Of course, there’s also a 10,000-pound gorilla the company must reckon with, too.

I ain’t afraid of no search giant

As Neeva showed, even with a strong pedigree, you aren’t guaranteed success when it comes to competing in consumer search. Socher certainly understands that, but he doesn’t feel like it’s a zero-sum game, either. If he can begin to capture a piece of the multibillion-dollar search market, that would not be a bad place to start.

He says he’s glad the Neeva founders landed in a good spot but says his company had outgrown them by 4x or 5x in terms of just traffic. “We raised less money and try to be as frugal as we can. It’s not not cheap to run a search engine,” he said.

The app has tons of users now, and he understands that as he scales the company, it gets more costly to run. “We have grown the app to millions of users, and so the cost to serve has become very, very important for us, and we have actually been able to reduce the cost of serving by 70% on the LLM side and over 50% overall. So we are close to being able to run it at a similar cost to just a web index now,” he said.

On the revenue front, Socher said the company’s working on some ideas, including what it calls “private ads,” as well as some things he wasn’t ready to discuss publicly just yet.

The difference between this variety of ad and the kind you have on most other search engines is that the advertisement is confined to this application. He says that it won’t follow you around the internet the way that Google ads do.

Another issue for him is defensibility, both against other startups and the giants, something that all companies in the generative AI space will have to deal with. While he didn’t go into too many details, he is thinking about how to add more features.

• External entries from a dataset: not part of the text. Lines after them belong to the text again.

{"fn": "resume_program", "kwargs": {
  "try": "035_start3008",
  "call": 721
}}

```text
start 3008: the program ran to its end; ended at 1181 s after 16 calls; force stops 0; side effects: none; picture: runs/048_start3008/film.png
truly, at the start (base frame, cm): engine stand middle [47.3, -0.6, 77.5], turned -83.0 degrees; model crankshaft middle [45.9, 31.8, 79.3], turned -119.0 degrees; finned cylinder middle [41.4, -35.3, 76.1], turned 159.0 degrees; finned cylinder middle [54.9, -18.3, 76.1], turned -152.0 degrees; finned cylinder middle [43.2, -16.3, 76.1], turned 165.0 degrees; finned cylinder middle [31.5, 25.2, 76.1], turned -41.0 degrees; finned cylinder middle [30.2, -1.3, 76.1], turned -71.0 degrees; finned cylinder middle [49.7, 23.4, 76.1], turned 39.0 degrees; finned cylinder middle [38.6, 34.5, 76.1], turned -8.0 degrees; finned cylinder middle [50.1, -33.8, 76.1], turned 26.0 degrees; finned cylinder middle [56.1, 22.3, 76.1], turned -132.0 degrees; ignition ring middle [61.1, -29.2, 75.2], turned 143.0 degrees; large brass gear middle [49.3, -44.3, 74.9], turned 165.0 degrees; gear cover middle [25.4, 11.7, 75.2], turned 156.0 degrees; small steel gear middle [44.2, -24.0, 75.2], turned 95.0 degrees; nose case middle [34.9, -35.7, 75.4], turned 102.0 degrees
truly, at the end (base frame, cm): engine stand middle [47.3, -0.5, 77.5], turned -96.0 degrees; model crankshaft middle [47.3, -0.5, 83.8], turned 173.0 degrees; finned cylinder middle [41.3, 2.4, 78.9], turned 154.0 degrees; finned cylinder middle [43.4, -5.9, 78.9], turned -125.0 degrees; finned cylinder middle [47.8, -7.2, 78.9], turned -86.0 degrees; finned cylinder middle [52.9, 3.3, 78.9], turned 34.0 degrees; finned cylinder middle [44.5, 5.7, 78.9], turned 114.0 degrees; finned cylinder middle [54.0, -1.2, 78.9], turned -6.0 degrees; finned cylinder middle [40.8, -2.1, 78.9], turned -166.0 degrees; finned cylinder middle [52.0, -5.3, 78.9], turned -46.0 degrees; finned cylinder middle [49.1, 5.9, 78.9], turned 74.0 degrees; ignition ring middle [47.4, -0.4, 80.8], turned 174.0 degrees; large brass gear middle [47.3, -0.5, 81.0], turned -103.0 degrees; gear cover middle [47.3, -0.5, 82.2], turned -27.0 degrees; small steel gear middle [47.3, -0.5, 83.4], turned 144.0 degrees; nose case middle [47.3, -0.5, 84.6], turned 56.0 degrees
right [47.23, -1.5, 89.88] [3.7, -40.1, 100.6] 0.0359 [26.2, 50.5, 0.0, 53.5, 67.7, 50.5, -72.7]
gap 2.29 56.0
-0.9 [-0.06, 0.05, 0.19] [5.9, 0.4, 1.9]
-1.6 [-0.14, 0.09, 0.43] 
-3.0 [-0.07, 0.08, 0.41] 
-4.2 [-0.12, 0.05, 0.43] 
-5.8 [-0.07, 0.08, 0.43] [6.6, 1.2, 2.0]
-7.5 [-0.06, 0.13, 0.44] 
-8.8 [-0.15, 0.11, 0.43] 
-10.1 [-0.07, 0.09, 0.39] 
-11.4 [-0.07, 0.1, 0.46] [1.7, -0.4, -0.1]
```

“It’s very clear that distribution continues to play a major, major role in all of this, and without revenue, you just can’t play the big game. And so that’s why we’re focused mostly on revenue right now, rather than continuing to grow massively. I think once you have revenue in place, it sets you up for being able to grow,” he said.

You don’t necessarily start a company like this hoping to take down Google, but he feels like he has laid the foundation for becoming a viable search engine competitor without having to grab huge chunks in the short term.

“It’s such a vast market. You don’t need to eat this massive trillion-dollar company to do well, even though that is obviously our super long-term ambition, our hope. But as long as we’re growing — and on many metrics we are growing in double digits, week over week — we will look to continue to do that.”